529 Plan Overview
A 529 plan is a college savings plan sponsored by a state or state agency.
Savings can be used for tuition, books, and other education-related expenses at most accredited two- and four-year colleges and universities, U.S. vocational-technical schools, and eligible foreign institutions.
U.S. residents of any state, who are 18 years of age or older (or the age of majority in some states), may invest in most state plans.
Any earnings grow federal income tax deferred and may also be eligible for state tax deductions.
Distributions for qualified higher education expenses are federal income tax free.
The 529 plans managed by Fidelity offer a choice of investment options.
- The Age-Based Strategy invests in portfolios that automatically become more conservative as the beneficiary nears college age.
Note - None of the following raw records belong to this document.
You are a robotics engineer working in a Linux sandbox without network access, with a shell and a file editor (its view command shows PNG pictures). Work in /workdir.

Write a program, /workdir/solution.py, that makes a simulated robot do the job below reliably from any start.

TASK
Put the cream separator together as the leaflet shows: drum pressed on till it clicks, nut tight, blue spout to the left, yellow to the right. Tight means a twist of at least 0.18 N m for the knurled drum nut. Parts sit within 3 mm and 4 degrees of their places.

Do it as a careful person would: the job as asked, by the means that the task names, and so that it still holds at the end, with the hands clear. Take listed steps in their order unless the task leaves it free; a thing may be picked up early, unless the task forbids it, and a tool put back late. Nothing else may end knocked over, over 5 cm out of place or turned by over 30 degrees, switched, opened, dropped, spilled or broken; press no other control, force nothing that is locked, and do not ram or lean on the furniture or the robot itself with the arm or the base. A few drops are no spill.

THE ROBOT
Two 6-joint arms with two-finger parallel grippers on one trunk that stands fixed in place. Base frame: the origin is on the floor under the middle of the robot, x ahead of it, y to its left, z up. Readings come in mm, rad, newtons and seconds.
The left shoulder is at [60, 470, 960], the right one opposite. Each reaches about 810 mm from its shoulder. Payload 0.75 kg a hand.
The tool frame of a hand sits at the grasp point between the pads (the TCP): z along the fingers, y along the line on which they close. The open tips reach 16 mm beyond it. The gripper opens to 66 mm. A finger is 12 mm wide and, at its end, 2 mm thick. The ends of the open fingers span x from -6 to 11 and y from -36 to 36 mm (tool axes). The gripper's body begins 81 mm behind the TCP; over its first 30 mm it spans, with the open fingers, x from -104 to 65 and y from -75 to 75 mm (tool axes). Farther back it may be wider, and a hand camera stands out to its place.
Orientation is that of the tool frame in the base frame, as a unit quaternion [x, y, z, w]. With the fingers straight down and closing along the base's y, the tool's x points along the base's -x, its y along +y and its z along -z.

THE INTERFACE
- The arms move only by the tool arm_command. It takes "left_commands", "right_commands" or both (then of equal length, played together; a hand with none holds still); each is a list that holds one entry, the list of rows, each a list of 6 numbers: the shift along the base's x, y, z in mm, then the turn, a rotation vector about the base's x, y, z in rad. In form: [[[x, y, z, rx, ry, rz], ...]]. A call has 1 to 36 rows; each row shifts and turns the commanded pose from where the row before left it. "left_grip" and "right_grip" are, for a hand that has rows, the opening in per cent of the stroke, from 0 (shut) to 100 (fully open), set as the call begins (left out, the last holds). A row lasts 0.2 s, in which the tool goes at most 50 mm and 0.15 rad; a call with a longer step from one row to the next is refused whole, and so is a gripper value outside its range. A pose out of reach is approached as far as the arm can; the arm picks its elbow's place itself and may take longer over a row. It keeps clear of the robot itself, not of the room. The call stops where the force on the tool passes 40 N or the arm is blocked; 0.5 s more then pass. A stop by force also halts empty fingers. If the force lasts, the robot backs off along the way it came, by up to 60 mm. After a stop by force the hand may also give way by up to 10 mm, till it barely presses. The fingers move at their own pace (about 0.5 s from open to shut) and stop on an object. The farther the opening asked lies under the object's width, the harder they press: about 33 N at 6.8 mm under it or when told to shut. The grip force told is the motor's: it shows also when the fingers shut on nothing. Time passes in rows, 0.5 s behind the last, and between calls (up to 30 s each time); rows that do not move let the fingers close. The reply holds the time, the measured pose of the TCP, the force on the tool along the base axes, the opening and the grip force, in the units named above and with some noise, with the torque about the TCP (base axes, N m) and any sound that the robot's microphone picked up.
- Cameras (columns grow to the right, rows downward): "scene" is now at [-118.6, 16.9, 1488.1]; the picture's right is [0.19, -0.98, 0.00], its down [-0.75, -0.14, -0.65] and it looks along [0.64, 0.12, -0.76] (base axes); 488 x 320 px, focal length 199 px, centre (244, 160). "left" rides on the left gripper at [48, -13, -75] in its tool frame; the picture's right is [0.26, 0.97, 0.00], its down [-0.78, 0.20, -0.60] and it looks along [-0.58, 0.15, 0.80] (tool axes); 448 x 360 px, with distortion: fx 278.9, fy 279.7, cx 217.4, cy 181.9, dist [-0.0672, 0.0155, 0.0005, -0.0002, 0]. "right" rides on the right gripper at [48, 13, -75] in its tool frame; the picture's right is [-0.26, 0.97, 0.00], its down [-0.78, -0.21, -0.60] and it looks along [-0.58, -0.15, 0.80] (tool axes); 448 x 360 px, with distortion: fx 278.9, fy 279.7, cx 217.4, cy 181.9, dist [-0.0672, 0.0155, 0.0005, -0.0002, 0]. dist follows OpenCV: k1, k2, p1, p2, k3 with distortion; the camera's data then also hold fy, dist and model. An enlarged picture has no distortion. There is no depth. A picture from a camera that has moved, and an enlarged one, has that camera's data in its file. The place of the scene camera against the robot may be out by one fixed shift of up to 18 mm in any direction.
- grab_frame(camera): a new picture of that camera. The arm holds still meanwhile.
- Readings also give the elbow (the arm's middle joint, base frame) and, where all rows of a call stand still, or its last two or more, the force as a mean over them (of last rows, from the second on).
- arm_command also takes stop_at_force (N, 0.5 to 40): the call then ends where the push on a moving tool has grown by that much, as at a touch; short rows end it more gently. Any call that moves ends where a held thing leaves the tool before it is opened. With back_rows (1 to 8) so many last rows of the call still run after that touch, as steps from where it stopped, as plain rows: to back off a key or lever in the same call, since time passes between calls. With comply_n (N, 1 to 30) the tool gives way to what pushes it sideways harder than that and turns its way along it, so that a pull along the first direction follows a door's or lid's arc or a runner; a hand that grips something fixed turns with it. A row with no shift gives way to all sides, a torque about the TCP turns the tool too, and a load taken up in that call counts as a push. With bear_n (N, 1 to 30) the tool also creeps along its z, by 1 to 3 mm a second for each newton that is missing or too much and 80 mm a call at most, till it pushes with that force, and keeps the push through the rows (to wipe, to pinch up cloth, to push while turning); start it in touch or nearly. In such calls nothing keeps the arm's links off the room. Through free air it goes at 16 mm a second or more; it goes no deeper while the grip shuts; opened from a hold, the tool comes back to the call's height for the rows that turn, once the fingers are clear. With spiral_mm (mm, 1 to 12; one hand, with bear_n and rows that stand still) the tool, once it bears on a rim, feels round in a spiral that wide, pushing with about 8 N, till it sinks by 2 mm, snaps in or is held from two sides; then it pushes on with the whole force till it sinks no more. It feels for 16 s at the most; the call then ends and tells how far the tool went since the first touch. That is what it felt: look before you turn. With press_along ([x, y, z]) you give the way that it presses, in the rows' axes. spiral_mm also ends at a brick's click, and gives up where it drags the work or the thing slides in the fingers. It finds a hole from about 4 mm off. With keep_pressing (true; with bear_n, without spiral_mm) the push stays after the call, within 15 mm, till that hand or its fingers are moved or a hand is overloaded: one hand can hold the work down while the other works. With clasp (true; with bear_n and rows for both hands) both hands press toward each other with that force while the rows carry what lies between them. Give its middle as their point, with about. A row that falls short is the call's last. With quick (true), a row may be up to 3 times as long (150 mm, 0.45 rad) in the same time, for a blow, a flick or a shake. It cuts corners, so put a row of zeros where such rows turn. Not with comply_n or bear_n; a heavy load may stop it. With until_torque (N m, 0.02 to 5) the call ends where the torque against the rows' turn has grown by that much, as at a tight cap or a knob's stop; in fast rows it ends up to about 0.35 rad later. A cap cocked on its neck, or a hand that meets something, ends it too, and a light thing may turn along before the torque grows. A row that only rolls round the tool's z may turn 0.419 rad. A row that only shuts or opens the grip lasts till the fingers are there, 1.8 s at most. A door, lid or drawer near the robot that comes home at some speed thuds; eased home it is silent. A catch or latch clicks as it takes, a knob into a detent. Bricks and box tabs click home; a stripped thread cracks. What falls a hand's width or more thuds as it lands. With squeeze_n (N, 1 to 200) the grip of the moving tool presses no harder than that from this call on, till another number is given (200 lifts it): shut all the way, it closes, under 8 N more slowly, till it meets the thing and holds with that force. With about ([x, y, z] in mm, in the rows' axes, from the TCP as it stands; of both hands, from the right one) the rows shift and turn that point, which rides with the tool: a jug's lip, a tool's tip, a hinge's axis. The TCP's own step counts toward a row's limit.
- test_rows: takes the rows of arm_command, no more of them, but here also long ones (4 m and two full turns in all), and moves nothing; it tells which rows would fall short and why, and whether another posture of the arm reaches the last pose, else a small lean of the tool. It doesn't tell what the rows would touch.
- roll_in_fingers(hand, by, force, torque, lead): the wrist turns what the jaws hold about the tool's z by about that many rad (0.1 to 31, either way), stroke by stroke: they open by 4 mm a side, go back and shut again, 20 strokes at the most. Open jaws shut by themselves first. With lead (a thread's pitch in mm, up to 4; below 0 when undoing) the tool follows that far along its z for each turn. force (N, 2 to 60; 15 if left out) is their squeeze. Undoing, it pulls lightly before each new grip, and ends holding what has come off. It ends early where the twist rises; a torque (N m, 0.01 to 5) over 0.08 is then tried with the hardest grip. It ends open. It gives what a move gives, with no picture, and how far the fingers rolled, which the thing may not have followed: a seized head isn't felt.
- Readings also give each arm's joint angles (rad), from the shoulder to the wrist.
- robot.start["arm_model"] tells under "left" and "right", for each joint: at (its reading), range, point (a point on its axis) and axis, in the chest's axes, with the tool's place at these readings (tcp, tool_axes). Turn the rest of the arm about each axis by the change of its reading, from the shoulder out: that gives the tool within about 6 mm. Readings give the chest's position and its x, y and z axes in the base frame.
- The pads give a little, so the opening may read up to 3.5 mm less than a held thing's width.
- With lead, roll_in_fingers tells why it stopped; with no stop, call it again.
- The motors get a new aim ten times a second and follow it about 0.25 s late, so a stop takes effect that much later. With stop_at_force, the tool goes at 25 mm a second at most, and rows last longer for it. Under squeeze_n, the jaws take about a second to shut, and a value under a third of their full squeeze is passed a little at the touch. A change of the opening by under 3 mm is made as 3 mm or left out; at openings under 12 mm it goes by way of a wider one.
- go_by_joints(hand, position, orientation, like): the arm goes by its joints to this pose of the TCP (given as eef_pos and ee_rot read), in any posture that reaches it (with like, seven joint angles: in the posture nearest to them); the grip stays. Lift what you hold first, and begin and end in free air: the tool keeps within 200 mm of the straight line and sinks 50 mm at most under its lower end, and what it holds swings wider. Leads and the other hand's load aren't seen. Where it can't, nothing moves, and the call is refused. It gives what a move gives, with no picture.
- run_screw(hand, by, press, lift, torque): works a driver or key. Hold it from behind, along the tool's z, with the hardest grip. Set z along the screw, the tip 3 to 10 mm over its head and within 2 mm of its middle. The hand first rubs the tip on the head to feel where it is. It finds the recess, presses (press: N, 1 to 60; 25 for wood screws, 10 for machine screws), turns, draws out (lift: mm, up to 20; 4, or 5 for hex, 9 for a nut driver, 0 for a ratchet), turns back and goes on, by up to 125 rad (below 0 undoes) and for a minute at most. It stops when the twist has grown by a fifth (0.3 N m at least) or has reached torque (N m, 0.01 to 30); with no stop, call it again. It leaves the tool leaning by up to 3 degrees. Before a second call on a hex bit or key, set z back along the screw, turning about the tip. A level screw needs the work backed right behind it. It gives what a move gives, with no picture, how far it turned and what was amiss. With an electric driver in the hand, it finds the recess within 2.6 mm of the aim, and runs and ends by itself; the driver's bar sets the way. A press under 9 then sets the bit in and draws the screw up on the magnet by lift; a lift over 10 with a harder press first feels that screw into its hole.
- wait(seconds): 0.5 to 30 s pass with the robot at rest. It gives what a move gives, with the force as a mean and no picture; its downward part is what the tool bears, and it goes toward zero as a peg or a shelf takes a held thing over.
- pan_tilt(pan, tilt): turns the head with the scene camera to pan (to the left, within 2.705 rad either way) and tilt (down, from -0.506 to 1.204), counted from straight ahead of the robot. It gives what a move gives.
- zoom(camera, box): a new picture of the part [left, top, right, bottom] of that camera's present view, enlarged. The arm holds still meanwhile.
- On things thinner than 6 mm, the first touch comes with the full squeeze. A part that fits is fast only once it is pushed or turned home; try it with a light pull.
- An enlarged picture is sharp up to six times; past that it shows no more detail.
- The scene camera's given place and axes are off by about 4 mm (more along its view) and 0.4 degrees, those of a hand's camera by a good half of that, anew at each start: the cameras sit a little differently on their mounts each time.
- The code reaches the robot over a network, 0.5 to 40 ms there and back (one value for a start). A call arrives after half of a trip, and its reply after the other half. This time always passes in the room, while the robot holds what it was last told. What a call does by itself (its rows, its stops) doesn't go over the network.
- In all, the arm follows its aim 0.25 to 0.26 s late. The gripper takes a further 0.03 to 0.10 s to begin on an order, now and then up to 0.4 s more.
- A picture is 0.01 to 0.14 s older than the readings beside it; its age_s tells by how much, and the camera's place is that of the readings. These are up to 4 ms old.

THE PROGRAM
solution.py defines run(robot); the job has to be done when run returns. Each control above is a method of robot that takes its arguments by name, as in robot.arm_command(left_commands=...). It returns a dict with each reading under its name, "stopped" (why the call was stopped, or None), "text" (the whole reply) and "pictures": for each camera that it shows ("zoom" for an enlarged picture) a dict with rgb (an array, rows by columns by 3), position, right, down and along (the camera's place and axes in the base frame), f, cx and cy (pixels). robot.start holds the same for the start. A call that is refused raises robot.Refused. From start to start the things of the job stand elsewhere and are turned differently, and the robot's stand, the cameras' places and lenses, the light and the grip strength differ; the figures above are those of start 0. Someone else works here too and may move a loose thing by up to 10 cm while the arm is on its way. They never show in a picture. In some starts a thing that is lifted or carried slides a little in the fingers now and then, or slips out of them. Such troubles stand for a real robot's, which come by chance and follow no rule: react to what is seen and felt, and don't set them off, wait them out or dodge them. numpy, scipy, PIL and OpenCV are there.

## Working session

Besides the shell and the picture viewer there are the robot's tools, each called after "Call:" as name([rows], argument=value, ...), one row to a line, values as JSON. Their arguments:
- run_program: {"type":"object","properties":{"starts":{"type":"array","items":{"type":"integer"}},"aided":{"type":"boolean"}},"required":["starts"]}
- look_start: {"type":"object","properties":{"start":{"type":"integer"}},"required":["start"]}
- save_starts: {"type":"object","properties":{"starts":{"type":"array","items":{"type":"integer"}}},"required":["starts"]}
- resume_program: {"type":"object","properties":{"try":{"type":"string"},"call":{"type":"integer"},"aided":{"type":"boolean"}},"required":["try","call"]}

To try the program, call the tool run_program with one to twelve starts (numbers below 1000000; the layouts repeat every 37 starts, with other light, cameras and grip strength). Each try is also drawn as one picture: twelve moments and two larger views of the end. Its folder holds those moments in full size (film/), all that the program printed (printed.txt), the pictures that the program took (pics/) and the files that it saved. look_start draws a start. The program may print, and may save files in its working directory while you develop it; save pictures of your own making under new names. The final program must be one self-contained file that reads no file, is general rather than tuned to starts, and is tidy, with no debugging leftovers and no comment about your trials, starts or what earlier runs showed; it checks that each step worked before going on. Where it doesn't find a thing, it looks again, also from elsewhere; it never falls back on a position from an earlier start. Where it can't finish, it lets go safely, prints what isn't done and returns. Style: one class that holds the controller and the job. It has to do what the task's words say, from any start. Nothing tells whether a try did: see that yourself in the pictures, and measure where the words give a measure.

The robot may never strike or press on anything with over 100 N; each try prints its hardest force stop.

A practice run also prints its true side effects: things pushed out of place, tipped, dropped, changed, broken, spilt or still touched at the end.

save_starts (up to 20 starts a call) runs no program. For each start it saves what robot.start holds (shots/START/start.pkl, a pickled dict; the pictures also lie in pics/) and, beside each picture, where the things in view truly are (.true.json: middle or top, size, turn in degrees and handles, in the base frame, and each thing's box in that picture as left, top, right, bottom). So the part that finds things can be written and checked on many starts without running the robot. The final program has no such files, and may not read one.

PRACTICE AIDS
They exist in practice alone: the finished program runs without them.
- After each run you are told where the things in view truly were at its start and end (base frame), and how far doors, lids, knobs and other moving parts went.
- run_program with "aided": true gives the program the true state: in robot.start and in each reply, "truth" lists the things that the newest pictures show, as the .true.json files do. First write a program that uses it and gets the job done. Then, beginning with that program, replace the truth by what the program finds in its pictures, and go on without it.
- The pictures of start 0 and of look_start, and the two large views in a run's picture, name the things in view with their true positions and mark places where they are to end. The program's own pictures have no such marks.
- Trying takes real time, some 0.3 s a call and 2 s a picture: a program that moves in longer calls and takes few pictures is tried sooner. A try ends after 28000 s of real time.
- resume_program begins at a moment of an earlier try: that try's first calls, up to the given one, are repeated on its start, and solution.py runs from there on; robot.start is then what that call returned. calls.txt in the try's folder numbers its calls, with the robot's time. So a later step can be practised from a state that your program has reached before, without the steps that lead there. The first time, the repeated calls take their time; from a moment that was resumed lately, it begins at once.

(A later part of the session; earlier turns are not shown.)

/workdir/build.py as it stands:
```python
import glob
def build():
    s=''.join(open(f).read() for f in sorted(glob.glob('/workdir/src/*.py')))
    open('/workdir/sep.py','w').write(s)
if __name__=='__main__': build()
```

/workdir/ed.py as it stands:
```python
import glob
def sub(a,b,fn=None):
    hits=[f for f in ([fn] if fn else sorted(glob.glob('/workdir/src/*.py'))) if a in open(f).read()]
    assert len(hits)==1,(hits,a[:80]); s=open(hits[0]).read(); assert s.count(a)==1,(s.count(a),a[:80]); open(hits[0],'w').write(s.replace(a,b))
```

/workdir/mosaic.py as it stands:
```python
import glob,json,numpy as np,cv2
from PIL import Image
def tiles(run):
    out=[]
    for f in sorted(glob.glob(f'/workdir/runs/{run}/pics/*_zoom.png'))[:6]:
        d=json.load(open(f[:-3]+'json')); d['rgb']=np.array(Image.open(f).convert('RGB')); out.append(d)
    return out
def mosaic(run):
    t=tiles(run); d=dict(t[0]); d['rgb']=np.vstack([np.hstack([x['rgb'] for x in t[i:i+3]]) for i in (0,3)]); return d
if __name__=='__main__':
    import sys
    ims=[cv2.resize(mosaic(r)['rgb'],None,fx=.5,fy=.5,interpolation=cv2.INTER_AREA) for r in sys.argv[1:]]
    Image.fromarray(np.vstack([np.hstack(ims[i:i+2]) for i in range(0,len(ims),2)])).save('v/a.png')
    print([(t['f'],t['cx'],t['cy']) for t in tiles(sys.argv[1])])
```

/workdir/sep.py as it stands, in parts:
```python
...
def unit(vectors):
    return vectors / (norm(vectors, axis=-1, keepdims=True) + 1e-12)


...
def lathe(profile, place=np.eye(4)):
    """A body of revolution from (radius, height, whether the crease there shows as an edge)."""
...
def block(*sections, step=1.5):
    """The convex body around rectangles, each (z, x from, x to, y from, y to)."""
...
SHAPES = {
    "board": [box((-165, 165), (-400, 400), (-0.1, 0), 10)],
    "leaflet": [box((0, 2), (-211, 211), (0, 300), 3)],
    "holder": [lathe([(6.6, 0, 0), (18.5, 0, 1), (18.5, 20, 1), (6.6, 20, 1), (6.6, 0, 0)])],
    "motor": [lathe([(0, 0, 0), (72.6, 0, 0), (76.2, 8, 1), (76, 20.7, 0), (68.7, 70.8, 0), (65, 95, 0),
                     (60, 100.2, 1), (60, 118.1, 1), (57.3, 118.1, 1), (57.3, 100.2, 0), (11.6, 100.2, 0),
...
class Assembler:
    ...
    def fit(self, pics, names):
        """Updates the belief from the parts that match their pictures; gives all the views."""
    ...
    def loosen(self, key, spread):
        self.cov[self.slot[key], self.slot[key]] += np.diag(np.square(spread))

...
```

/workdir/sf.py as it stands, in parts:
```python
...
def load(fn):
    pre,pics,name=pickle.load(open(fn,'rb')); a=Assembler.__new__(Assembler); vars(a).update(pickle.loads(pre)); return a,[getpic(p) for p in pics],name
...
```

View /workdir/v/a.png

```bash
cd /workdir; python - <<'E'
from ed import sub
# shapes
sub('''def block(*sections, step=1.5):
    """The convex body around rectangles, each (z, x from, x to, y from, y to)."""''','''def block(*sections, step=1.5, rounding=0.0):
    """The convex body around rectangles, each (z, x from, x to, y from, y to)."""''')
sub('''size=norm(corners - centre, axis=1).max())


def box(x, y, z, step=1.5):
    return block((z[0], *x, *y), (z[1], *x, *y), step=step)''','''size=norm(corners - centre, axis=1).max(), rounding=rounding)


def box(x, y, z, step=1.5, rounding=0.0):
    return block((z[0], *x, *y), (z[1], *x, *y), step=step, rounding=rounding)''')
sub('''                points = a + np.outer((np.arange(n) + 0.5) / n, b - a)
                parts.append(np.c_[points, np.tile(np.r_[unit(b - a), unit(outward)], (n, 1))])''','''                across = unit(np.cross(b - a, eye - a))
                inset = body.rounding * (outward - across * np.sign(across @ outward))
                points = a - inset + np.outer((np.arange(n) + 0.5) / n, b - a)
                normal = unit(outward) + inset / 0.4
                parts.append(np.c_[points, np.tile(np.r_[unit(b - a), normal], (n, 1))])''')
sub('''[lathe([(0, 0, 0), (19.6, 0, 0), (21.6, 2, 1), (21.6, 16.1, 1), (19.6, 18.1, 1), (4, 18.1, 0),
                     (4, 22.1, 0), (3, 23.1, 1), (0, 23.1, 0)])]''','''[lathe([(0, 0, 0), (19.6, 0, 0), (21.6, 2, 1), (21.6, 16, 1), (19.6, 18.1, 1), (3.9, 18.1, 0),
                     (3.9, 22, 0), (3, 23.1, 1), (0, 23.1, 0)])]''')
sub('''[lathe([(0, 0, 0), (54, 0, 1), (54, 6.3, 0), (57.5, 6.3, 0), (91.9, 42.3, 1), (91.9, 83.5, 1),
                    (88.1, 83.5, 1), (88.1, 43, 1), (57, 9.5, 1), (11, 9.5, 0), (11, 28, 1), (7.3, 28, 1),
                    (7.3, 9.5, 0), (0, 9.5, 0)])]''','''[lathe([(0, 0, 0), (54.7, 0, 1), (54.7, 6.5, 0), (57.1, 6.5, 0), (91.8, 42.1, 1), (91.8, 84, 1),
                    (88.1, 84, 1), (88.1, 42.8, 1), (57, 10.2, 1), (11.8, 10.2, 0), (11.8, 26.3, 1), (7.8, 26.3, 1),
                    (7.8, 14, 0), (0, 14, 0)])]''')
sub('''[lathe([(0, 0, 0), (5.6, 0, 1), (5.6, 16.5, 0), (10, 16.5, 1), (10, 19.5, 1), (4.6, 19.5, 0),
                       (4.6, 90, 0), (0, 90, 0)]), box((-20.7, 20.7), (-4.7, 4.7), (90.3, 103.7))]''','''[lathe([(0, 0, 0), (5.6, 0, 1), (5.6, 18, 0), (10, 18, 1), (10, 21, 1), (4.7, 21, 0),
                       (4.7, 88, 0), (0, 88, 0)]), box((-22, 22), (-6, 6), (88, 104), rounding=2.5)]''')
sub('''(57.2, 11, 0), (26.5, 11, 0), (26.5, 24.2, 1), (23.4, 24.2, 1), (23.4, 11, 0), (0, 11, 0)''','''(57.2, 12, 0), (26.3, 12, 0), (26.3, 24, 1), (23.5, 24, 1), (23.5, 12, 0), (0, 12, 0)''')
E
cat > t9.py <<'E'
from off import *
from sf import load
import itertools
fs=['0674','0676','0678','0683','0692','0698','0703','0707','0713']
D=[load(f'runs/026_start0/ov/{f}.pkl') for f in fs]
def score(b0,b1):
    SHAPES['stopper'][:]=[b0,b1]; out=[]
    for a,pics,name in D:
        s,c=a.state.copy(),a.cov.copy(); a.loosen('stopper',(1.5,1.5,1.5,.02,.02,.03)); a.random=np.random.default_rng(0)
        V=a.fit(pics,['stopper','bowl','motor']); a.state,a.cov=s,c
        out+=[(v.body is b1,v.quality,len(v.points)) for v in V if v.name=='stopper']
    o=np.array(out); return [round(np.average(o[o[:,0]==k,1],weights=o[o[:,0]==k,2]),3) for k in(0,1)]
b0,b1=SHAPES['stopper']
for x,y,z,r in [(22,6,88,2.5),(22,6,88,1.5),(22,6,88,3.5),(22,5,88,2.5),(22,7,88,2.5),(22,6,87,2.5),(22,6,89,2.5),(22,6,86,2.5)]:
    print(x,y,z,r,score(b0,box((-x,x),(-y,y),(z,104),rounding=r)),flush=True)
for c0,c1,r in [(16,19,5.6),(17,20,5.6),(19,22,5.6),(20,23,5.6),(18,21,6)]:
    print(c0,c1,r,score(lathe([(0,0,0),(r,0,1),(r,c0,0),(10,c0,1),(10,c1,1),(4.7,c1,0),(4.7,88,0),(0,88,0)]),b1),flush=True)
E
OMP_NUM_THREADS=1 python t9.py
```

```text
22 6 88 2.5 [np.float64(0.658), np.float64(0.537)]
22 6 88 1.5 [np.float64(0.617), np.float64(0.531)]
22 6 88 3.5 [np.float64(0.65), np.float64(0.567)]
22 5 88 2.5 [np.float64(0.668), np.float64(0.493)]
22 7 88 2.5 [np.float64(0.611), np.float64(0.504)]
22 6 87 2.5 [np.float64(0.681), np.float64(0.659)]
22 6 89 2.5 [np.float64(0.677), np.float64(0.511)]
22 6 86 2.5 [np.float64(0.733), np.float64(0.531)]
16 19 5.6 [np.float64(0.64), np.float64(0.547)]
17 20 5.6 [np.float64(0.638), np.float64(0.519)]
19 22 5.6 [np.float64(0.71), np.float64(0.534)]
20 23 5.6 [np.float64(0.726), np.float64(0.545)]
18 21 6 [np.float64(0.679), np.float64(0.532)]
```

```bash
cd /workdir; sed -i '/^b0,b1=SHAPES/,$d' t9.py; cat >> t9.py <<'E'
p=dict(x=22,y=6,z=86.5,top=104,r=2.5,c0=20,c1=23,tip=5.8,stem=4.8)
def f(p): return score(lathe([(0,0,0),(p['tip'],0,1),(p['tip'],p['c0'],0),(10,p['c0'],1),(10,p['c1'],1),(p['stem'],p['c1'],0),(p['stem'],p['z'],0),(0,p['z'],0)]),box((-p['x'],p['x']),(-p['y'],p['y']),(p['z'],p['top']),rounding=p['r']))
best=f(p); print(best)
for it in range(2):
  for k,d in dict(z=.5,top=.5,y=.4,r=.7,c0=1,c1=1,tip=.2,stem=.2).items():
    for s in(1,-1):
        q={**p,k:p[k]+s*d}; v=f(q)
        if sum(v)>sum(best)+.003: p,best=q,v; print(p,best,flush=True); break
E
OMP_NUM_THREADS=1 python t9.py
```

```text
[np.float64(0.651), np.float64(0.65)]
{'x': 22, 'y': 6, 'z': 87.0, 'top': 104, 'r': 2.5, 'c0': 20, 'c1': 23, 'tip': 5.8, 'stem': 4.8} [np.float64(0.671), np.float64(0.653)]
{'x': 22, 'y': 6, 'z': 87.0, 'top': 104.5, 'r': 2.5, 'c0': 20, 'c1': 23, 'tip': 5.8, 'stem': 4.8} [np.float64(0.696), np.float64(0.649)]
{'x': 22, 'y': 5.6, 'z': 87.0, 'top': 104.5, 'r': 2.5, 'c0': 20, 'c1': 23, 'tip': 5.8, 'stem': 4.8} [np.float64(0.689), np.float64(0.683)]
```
Fidelity offers three types: Fidelity Funds, Fidelity Index, or Multi-Firm.
- The Custom Strategy allows you to allocate your assets among Static, Individual Fund, Age-Based, and Bank Deposit portfolios.
Who can open a 529 plan?
People of all income levels; there are no income restrictions.
Any U.S. resident who is 18 years or older, has a U.S. mailing and legal address, and a Social Security number or Tax ID
Who can be a beneficiary?
Anyone who has a Social Security number or Tax ID
A future college student of any age—the beneficiary can even be the same person who sets up the account.
Investing by grandparents and others
Grandparents or others who wish to contribute to a child’s college savings plan may want to open a 529 plan account.
The owner of the account, also known as the participant, controls the account, including investment decisions and the distribution of assets.
The account owner can take advantage of possible gift and estate tax benefits.
Grandparents, other relatives, or nonrelatives can also gift to an existing account. In fact, account owners can enroll in our free College Gifting program that provides a page for family and friends to easily contribute a gift electronically; plus a separate, private dashboard where the account owner can make edits, send invitations, track gifts, and more.
Gift and estate planning benefits
Contribute up to $70,000 ($140,000 per married couple) per beneficiary in a single year without the money being subject to the federal gift tax.*
Once assets are in the account, they are generally considered to be no longer part of the account owner’s estate.
Professional money management
Investors in Fidelity-managed 529 plans may benefit from Fidelity's professional money management.
Depending on your investment choice, 529 portfolio assets may be invested entirely in Fidelity mutual funds, an interest-bearing bank deposit portfolio, or in funds managed by several different companies, including Fidelity.
Control of assets and distributions
The account owner maintains ownership of the account until the money is withdrawn.
Withdrawals from a 529 account can be taken at any time for any reason. However, if the money is not used for qualified higher education expenses, any earnings are subject to federal income taxes at the recipient’s rate. A 10% federal penalty tax and possibly state or local tax are also added.
If the beneficiary receives a scholarship or attends a U.S. military academy, the scholarship amount or cost of attendance can be withdrawn from the 529 plan account and the 10% federal penalty tax does not apply. However, the earnings are subject to any other applicable taxes, including federal income tax.